L’agence de pub’ McCann recrute son premier robot Directeur de la Création

On pensait le domaine de la création et de l’Art inattaquable. Que nenni ! L’agence de communication nippo-américaine McCANN a fait d’une intelligence artificielle le premier directeur artistique robotique de l’histoire.

AI-CD β (Artificial Intelligence -Creative Director Beta) est le premier né du laboratoire de recherche de l’agence de publicité, le Millenials TaskForce, en référence aux jeunes de la génération Y, surnommés les millenials dans le langage courant américain. Issue du projet “Creative Genome”, cette intelligence artificielle renforcera les rangs de la création aux côtés de onze autres diplômés dès le 1er avril.

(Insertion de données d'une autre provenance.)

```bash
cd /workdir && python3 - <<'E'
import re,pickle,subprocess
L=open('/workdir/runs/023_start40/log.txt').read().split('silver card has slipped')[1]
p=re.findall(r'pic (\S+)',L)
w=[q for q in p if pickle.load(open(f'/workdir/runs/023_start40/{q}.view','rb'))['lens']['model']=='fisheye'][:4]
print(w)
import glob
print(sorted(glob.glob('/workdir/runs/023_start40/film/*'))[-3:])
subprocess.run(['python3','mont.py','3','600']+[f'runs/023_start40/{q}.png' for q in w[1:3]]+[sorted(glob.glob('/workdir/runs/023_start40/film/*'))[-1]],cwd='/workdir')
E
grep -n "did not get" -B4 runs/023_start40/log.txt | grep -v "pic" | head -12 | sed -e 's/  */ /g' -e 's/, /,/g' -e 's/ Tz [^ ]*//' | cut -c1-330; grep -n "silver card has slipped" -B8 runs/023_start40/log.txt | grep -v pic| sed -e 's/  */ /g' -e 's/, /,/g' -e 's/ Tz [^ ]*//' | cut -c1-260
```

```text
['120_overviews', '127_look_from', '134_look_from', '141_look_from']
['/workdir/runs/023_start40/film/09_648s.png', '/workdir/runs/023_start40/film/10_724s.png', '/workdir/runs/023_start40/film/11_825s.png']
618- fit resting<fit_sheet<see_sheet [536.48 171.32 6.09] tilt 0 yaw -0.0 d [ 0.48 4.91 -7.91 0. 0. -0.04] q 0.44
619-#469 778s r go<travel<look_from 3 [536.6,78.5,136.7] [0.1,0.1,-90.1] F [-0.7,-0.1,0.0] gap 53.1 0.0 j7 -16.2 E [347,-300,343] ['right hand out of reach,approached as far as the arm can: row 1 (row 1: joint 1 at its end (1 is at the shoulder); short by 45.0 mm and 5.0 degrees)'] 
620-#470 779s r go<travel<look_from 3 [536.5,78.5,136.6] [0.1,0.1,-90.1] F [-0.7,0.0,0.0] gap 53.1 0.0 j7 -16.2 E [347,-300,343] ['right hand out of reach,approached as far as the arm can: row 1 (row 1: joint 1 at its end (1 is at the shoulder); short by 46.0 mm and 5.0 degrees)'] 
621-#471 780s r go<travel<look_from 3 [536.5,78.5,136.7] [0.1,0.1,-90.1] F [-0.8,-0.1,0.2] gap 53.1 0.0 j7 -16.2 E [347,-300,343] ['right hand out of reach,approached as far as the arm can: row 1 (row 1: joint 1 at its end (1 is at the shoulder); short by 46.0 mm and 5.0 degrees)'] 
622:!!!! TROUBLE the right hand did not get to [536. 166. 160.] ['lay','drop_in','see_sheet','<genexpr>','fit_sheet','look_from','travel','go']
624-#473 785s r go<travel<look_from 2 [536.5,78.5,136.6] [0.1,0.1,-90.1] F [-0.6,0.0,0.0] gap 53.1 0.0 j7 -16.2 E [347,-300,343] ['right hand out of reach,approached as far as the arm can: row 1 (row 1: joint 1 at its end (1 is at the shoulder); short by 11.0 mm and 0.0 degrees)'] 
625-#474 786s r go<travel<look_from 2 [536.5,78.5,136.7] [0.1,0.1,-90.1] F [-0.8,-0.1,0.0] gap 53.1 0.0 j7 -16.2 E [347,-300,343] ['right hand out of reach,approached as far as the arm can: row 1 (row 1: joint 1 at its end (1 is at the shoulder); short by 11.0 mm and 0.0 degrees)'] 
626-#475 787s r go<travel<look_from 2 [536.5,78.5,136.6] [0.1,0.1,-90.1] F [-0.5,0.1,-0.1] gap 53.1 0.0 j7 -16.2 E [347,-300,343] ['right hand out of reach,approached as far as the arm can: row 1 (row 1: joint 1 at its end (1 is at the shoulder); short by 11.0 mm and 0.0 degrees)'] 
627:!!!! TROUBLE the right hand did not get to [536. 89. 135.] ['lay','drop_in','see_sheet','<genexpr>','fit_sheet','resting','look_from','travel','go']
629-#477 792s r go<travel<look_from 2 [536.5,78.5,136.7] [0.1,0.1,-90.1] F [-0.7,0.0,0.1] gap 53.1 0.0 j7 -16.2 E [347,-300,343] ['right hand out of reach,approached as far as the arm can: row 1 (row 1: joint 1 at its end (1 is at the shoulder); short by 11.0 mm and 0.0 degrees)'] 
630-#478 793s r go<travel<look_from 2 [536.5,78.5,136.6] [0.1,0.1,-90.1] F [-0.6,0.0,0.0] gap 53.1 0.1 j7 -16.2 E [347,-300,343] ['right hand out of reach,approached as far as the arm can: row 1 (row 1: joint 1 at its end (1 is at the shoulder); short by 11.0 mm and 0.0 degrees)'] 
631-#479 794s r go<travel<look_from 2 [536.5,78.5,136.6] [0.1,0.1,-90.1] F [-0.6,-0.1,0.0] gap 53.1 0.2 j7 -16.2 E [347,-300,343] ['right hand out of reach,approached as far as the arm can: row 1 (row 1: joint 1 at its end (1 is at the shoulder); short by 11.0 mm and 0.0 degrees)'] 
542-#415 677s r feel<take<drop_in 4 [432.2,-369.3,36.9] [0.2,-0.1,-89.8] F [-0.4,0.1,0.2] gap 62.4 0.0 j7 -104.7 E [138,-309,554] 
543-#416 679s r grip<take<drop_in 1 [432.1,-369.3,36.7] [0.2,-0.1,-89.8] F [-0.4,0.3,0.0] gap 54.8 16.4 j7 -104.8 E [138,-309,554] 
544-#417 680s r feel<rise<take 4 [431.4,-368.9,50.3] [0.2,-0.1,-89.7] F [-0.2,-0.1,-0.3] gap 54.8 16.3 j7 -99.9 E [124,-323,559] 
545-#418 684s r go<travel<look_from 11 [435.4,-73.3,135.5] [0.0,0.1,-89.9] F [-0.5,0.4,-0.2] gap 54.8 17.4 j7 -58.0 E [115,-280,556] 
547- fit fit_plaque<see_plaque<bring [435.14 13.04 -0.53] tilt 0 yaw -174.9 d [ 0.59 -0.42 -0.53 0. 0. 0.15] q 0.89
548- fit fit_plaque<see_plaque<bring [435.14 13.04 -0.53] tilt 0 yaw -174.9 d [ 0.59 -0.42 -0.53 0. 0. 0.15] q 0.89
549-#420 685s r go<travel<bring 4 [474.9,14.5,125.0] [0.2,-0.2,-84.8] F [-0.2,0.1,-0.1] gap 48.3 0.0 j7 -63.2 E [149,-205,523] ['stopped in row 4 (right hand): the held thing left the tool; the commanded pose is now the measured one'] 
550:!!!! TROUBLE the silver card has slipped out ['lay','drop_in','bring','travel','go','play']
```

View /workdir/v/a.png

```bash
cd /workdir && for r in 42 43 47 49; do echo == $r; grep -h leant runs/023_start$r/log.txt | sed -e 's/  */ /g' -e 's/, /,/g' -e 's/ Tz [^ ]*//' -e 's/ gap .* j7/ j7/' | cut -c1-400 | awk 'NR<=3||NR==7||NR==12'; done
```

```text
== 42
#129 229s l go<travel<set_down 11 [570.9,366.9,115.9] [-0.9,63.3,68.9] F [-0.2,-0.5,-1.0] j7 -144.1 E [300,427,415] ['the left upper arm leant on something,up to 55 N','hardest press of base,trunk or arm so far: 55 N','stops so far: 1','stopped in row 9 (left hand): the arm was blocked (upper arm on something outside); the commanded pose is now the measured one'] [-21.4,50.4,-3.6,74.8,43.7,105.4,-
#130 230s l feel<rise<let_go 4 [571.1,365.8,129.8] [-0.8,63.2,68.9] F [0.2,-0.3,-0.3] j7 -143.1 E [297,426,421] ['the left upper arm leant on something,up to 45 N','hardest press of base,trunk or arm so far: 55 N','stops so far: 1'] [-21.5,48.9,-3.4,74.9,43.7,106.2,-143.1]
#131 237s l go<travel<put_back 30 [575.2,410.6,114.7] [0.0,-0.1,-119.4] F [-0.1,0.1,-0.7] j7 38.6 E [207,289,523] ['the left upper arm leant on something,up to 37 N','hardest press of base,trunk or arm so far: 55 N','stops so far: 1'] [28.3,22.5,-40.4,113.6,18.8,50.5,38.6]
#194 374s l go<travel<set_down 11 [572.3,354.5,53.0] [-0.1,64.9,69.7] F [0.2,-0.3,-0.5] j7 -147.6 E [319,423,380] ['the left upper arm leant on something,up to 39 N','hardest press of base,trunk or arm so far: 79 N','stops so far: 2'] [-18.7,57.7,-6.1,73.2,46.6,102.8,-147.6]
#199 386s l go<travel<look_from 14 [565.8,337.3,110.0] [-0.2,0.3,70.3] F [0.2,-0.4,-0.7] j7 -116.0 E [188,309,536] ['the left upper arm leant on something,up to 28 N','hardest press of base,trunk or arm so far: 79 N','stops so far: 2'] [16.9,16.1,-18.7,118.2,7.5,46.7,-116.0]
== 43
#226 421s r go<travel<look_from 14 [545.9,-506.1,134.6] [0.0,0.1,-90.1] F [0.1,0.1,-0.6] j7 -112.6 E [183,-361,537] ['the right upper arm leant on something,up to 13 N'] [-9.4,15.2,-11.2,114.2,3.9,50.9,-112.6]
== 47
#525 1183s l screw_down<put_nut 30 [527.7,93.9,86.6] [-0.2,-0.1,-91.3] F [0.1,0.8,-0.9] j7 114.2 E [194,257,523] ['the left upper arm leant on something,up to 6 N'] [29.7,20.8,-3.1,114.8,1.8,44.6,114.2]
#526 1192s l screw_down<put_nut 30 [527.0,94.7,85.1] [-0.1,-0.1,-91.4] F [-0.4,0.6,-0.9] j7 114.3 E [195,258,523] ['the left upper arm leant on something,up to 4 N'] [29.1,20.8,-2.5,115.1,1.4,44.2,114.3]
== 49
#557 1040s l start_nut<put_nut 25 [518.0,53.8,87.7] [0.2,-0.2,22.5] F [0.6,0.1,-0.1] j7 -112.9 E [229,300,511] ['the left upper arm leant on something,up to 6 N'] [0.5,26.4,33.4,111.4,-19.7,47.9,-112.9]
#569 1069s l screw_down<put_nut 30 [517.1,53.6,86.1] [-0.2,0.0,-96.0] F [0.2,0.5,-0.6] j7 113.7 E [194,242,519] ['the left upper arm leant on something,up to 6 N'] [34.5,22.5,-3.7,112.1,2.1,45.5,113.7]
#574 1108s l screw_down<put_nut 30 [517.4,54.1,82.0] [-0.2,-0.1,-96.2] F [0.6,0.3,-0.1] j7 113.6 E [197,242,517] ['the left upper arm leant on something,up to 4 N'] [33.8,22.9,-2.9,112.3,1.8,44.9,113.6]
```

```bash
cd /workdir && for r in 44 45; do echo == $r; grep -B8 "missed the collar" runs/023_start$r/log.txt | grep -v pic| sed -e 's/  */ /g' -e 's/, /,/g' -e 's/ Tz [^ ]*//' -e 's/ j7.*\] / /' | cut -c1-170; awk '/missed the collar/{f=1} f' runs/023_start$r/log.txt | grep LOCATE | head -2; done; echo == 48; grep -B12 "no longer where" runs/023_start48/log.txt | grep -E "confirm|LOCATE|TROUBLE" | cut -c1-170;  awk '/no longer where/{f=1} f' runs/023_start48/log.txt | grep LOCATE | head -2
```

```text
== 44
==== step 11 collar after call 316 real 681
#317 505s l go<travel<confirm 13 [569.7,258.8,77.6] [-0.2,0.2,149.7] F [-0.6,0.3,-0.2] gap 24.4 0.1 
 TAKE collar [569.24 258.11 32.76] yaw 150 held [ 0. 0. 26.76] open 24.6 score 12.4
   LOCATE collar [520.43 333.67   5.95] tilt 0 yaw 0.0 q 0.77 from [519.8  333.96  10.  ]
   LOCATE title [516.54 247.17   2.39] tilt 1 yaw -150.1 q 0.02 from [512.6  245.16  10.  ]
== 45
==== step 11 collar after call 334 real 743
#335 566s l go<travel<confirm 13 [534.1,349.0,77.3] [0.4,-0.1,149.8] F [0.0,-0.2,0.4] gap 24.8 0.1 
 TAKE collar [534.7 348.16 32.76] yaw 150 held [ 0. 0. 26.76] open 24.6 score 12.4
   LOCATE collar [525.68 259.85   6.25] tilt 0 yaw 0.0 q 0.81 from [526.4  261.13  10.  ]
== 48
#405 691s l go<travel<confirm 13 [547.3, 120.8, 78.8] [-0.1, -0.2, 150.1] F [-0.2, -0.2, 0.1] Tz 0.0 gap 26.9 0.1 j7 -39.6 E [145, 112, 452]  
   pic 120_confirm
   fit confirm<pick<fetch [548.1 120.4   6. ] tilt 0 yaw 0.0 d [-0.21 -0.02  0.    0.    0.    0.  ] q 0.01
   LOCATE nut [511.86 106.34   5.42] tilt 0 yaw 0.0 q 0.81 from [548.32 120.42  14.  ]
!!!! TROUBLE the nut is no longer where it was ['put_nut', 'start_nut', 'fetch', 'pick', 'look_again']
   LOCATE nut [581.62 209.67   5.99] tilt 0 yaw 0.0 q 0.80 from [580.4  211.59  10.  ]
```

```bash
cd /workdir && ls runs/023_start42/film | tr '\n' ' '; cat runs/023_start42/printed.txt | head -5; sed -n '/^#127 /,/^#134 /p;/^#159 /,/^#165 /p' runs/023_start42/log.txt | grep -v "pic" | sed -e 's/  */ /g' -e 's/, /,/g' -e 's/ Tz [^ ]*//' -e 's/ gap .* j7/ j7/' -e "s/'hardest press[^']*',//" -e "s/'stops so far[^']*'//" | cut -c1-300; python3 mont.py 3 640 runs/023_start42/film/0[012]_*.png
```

Et si la recette publicitaire miracle existait ?

Pour réaliser cette prouesse, les développeurs de AI-CD β ont décortiqué, analysé et hiérarchisé un large panel de publicités de télévision, y compris les lauréats du concours de publicités All Japan Radio & Television Commercial Confederation’s annual CM Festival des dix dernières années. Grâce à ce travail de data mining de longue haleine, l’IA est désormais capable de sonder l’énorme banque de données du Festival de publicités et d’identifier les tendances et les méthodes de transmission des messages à caractère commercial. Ainsi, pour un produit donné et un public visé, l’IA peut optimiser le mode de transmission du message publicitaire en insistant sur telle ou telle caractéristique du produit présenté. Il pourrait donc bien trouver la recette miracle !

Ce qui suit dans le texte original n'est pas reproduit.